And I am grateful she's dug in on the mammogram issue, because I've been keeping my powder dry until I found a source with some context. That's been hard to do (meaning more than a few minutes with Teh Google.)
So this is recommended.
Tidbit:
...It has been hard for many people, even scientists, to believe that some cancers start then stop or even regress. But researchers all over the world have been finding overdiagnosis in studies of all sorts of cancers.
Dr. Barnett Kramer of the National Institutes of Health, who was not part of the panel, described overdiagnosis as “pure harm” because it means that women are treated with measures like chemotherapy, radiation and surgery for tumors that do not need treating.
...Their analyses concluded that mammograms every two years give the nearly the same benefit as annual ones but confer half the risk of harms.

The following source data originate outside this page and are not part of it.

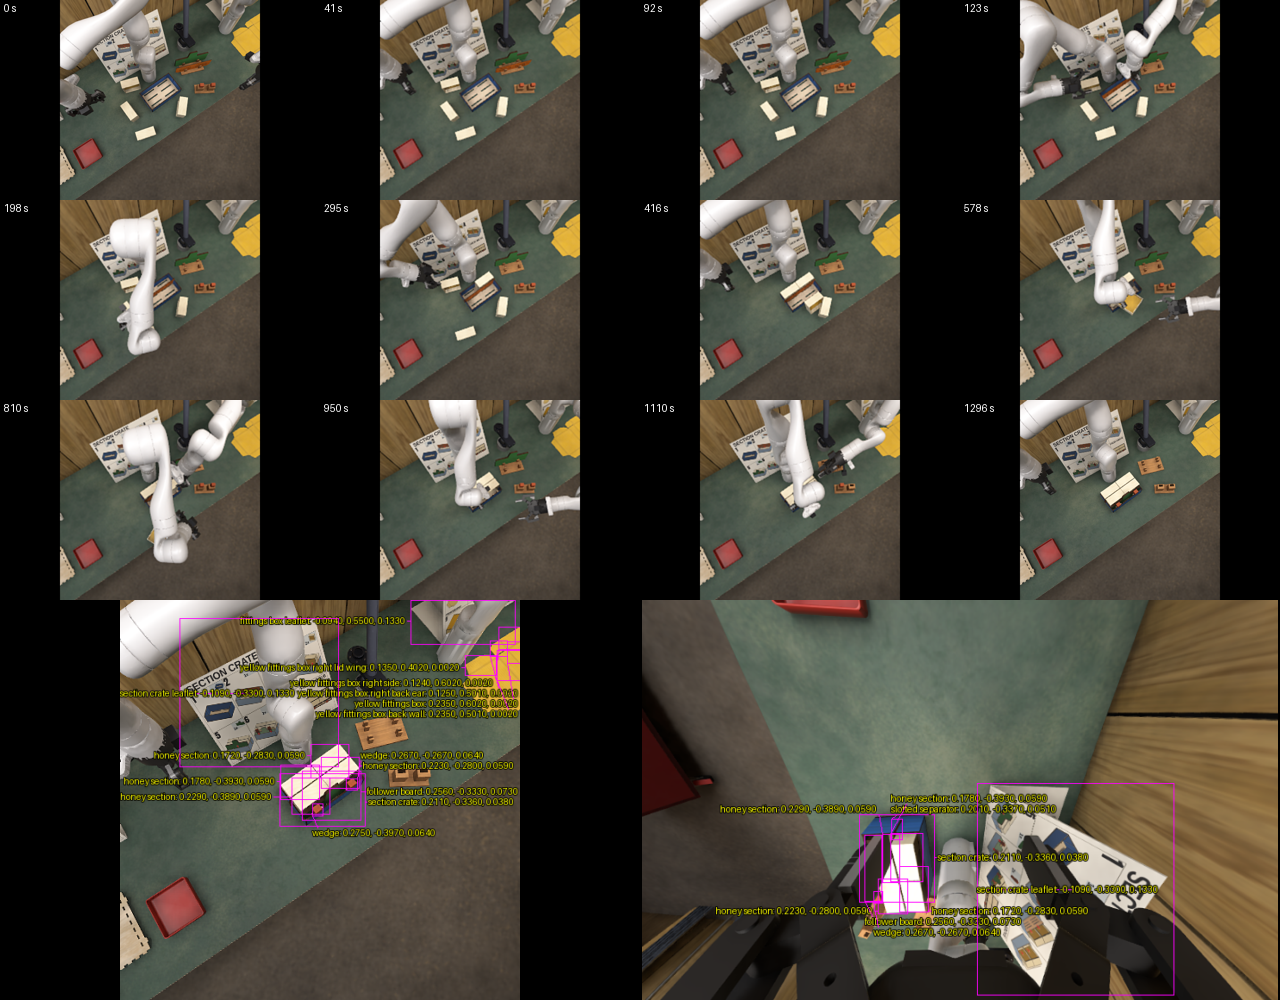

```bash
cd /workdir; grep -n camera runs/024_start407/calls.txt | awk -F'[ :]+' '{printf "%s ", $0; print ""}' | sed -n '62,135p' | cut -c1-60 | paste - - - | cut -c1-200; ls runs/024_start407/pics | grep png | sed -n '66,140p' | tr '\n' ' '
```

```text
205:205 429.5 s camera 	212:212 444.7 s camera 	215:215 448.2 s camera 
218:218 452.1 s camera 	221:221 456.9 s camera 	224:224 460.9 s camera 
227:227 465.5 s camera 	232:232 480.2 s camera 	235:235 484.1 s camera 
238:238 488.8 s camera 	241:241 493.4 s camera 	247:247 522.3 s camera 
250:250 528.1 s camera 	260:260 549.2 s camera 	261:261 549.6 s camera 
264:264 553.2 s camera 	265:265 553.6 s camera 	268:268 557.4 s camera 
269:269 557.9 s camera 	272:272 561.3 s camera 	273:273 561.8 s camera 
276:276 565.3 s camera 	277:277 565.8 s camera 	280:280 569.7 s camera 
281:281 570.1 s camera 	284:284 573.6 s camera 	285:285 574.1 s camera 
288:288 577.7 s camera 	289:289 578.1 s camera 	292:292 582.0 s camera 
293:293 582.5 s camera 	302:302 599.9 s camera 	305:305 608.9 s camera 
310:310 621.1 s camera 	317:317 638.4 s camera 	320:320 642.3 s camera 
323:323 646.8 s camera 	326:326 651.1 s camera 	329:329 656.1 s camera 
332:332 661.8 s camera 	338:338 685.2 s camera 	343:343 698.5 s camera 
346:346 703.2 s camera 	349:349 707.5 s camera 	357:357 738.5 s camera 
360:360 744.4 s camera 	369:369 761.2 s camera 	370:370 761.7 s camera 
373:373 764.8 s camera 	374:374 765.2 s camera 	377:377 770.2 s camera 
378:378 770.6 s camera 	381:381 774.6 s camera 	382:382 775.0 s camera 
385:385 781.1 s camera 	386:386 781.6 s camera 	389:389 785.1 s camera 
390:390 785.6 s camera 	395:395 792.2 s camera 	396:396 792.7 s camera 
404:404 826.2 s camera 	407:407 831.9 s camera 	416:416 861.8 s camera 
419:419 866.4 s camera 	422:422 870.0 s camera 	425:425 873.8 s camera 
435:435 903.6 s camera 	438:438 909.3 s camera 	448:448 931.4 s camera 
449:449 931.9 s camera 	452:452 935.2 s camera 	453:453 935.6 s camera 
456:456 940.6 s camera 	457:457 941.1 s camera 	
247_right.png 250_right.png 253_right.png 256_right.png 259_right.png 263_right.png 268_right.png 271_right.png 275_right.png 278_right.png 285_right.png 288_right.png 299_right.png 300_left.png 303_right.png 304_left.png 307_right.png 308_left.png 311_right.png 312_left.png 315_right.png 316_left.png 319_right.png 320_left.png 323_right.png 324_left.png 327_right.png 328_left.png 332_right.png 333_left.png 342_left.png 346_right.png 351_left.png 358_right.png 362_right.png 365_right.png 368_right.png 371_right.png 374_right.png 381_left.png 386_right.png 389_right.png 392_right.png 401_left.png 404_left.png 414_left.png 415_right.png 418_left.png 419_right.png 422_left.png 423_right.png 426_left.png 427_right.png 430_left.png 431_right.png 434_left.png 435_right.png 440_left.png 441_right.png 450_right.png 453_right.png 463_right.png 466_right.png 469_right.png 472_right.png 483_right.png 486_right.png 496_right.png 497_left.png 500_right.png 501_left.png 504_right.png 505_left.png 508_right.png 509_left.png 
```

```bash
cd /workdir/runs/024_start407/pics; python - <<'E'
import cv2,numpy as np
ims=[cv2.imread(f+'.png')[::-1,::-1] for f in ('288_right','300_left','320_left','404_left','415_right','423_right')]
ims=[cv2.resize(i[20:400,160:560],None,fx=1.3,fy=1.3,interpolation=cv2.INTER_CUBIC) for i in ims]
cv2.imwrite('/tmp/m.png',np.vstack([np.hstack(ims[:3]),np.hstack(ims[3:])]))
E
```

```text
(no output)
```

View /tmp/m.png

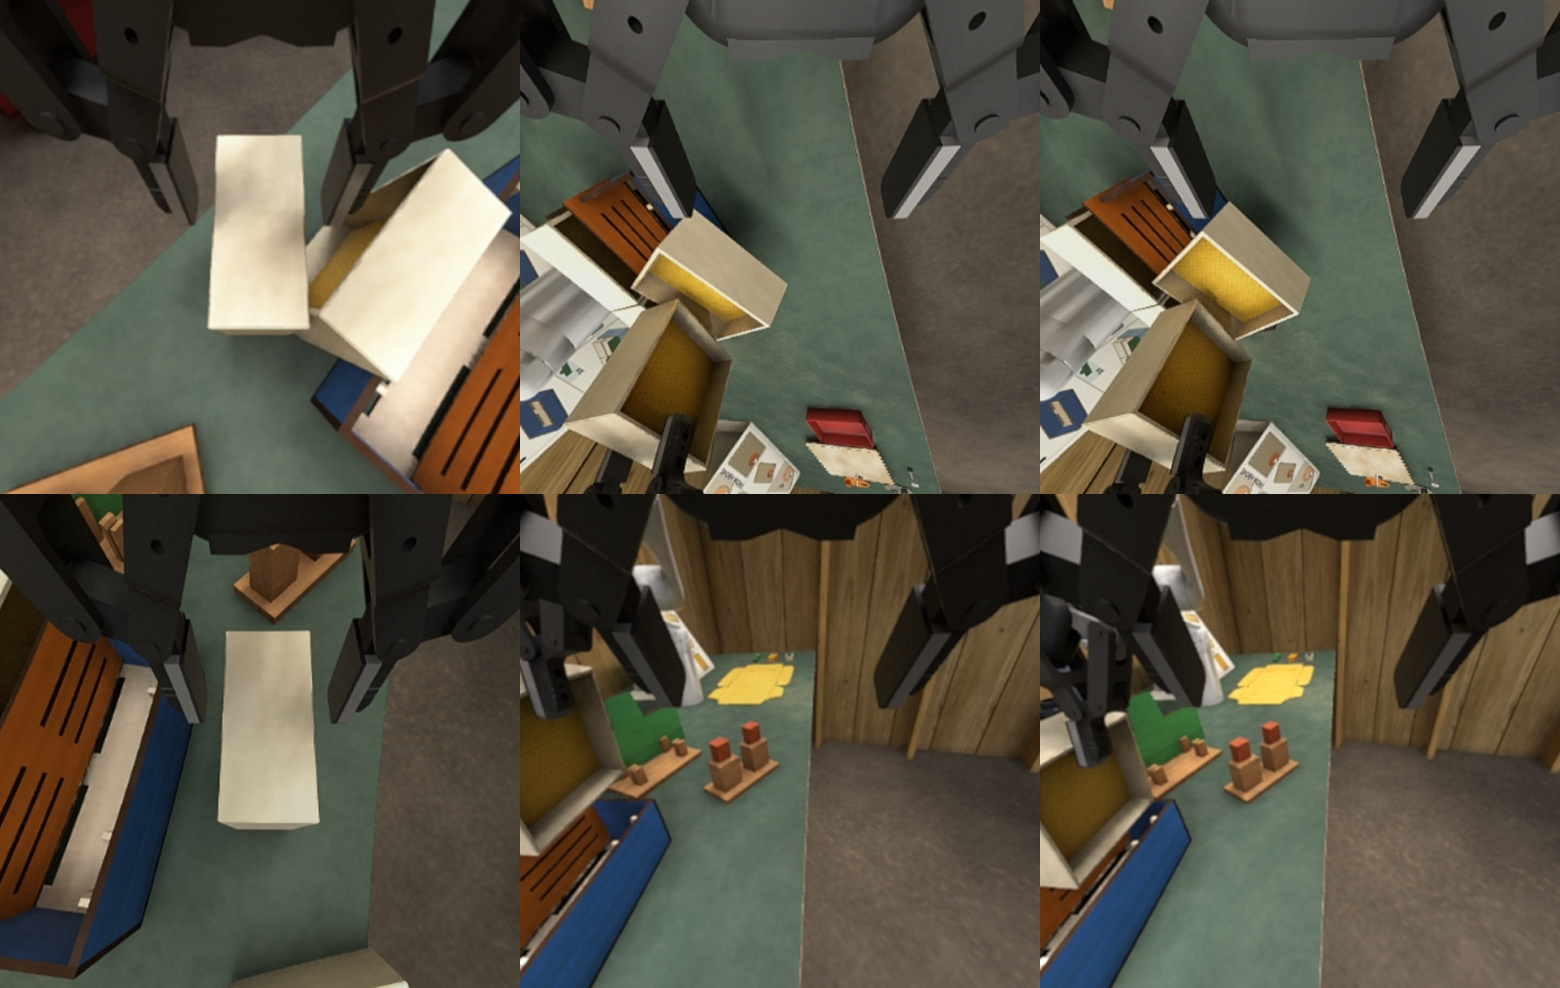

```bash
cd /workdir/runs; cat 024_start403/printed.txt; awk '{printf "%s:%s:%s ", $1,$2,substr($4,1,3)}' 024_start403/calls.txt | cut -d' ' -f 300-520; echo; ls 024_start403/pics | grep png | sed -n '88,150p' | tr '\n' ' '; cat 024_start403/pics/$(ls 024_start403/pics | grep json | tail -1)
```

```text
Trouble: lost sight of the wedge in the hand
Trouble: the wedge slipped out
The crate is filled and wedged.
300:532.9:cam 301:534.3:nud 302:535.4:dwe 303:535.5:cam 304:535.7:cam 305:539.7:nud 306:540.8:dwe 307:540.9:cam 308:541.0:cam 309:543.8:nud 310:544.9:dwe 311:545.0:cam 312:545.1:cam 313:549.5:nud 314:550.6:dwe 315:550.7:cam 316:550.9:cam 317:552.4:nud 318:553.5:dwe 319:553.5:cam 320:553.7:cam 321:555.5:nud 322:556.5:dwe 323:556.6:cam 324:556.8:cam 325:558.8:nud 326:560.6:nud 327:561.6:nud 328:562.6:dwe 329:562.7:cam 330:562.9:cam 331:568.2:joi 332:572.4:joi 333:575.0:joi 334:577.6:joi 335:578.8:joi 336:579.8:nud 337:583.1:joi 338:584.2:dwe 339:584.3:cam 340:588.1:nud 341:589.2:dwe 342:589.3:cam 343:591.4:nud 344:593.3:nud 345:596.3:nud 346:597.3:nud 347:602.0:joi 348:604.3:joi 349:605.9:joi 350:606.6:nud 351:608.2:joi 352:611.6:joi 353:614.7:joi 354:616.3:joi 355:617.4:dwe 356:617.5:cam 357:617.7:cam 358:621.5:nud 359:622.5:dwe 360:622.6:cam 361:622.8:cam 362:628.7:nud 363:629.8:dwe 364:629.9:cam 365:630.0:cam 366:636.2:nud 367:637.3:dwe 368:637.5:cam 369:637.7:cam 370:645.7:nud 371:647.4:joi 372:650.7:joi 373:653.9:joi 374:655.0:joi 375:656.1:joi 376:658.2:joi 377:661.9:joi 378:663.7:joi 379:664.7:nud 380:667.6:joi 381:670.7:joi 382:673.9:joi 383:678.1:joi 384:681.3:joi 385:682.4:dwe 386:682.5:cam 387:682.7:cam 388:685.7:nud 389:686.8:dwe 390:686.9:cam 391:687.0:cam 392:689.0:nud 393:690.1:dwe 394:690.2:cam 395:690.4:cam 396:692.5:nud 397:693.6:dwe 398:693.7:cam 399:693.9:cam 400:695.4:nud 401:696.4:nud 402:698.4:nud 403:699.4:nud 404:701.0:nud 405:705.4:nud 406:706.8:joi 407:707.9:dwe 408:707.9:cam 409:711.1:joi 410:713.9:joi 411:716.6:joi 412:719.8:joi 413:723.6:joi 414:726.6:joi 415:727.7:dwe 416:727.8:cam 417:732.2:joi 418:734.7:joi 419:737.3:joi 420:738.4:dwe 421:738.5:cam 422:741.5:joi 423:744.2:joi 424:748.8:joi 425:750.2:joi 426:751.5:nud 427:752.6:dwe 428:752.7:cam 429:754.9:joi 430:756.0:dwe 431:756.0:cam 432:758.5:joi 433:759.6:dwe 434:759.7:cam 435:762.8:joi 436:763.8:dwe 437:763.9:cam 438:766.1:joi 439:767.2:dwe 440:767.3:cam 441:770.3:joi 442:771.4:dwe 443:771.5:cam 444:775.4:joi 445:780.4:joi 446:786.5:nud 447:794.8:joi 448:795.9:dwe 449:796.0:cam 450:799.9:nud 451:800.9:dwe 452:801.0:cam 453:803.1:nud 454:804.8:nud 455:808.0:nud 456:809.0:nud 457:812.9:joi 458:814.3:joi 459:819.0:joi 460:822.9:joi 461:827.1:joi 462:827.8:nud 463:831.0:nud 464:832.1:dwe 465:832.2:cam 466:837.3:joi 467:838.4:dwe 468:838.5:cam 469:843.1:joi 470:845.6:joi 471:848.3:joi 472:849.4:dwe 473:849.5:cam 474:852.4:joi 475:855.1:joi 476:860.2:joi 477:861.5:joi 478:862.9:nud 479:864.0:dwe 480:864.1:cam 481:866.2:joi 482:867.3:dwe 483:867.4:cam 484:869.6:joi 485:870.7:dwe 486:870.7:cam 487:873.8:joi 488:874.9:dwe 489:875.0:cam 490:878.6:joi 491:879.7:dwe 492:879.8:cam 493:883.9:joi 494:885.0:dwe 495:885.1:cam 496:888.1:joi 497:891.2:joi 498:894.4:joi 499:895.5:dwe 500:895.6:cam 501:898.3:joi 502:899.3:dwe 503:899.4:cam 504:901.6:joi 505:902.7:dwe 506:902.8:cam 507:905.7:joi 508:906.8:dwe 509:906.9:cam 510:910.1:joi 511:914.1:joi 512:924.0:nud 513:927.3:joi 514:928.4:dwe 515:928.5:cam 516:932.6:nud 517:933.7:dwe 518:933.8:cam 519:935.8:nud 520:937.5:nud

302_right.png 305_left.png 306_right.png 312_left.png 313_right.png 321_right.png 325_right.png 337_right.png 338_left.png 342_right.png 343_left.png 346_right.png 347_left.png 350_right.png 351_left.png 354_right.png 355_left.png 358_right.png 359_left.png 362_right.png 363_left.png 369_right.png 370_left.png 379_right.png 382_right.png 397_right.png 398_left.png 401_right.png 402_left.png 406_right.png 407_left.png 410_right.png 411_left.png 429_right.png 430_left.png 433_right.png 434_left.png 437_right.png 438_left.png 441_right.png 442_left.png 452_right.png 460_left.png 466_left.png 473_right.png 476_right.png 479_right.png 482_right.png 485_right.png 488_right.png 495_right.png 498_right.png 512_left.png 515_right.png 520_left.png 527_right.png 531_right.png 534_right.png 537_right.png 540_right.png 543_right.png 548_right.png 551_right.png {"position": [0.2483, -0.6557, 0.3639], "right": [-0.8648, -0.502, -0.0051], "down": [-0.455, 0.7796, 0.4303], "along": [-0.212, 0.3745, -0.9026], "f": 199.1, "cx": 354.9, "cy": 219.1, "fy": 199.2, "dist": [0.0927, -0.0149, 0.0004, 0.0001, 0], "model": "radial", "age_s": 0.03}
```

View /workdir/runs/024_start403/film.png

Is that what you want for your sister, just so you can feel safer? Assuming that you aren't a false positive yourself, of course, in which case you are willing to risk being one of the 1,000 false positives or maybe even all of the above to avoid being one of the 1.5 in 1,000 who needs treatment.
It isn't about controlling costs with closer scrutiny of screening protocols, and it certainly isn't about a giant government plot to ration health care to women.
It's about tradeoffs. And it's up to us as medical consumers to recognize our role in the decision making, the supply-and-demand side of it all.
None of us wants to die, but too many of us believe we can avoid death by defying science, the very thing that helps keep us alive. Go figure.